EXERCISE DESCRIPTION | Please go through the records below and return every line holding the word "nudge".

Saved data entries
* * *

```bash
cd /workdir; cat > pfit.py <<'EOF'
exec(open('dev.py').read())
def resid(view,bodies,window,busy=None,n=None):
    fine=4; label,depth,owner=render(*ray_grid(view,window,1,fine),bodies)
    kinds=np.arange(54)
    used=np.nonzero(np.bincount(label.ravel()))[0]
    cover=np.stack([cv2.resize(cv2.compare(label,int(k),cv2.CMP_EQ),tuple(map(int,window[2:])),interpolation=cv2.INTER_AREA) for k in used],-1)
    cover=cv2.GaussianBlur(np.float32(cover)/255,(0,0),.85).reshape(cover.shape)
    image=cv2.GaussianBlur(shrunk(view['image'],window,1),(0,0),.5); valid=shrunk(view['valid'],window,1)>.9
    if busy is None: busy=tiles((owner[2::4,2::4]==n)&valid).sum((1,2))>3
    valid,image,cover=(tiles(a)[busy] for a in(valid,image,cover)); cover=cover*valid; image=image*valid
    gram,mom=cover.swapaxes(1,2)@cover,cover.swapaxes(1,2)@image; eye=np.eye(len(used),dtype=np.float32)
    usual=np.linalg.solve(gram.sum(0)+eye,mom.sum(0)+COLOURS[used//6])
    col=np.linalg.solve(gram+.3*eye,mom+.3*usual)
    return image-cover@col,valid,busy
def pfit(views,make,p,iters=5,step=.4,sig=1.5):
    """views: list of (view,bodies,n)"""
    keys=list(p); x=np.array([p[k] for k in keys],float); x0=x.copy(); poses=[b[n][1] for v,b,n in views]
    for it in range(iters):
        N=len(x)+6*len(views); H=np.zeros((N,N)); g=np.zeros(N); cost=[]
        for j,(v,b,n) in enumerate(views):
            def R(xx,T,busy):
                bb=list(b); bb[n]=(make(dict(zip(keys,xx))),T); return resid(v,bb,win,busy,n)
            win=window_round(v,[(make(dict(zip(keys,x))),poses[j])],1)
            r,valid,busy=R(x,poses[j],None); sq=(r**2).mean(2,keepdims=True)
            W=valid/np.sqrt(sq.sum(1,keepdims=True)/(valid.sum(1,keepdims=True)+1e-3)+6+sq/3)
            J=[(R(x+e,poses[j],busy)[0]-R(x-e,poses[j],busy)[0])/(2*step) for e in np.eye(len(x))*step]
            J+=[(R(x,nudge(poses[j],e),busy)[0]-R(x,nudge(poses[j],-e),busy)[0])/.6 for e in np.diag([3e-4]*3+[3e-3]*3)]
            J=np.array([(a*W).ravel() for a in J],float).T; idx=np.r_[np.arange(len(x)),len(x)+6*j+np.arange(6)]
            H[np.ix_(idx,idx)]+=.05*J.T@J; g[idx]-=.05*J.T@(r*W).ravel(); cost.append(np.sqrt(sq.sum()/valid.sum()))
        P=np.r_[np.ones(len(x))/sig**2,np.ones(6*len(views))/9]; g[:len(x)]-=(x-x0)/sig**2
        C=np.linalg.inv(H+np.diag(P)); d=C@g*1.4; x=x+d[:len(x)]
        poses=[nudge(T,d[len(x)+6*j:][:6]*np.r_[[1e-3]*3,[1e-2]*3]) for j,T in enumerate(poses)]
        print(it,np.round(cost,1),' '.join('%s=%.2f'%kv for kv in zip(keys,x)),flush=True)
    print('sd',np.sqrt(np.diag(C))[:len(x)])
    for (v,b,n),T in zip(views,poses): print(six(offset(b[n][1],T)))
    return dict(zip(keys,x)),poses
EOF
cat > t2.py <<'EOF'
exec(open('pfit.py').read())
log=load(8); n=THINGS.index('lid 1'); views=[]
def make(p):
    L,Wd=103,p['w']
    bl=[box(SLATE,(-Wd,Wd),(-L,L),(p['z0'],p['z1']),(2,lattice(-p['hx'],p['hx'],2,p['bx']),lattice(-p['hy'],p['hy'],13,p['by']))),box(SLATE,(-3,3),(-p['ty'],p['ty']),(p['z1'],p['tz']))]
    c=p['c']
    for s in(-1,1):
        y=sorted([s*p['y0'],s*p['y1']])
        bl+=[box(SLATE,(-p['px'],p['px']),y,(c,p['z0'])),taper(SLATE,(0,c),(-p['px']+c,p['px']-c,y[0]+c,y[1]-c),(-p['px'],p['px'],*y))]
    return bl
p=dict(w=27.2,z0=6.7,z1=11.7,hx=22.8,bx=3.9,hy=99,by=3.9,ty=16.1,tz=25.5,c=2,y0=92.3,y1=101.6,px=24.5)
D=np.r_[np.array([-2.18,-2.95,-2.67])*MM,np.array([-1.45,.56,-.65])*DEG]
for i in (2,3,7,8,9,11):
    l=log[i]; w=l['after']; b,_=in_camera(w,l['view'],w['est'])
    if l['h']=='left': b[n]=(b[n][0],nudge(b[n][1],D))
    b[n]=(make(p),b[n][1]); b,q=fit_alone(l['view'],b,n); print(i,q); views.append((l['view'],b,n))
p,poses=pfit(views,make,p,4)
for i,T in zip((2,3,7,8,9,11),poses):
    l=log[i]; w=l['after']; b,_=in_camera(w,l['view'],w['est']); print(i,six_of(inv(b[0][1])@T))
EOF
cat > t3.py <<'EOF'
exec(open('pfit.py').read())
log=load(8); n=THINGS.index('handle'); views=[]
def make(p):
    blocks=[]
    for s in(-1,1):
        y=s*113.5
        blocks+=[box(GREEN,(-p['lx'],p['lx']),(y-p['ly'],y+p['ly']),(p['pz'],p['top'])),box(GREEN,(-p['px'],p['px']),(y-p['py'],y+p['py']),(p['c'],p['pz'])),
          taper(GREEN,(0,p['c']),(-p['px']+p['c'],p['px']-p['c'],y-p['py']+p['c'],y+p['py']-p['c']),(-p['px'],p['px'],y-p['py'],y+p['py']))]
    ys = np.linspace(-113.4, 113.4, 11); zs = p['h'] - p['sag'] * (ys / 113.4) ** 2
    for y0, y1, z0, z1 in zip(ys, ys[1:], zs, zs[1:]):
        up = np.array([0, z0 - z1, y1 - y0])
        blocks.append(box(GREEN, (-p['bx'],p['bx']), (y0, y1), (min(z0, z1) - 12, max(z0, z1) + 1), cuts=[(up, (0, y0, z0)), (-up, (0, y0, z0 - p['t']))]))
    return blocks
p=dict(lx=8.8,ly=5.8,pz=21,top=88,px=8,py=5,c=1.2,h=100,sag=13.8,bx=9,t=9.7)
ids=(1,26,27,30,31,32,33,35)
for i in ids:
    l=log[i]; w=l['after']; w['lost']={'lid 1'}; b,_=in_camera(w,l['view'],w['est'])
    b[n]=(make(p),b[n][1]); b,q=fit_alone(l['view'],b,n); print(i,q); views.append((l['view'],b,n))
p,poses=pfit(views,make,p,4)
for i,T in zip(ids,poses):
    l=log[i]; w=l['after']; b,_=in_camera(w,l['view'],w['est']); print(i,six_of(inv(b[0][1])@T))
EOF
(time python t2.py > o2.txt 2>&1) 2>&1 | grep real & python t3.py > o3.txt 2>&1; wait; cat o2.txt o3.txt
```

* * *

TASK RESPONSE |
            J+=[(R(x,nudge(poses[j],e),busy)[0]-R(x,nudge(poses[j],-e),busy)[0])/.6 for e in np.diag([3e-4]*3+[3e-3]*3)]
        poses=[nudge(T,d[len(x)+6*j:][:6]*np.r_[[1e-3]*3,[1e-2]*3]) for j,T in enumerate(poses)]
    if l['h']=='left': b[n]=(b[n][0],nudge(b[n][1],D))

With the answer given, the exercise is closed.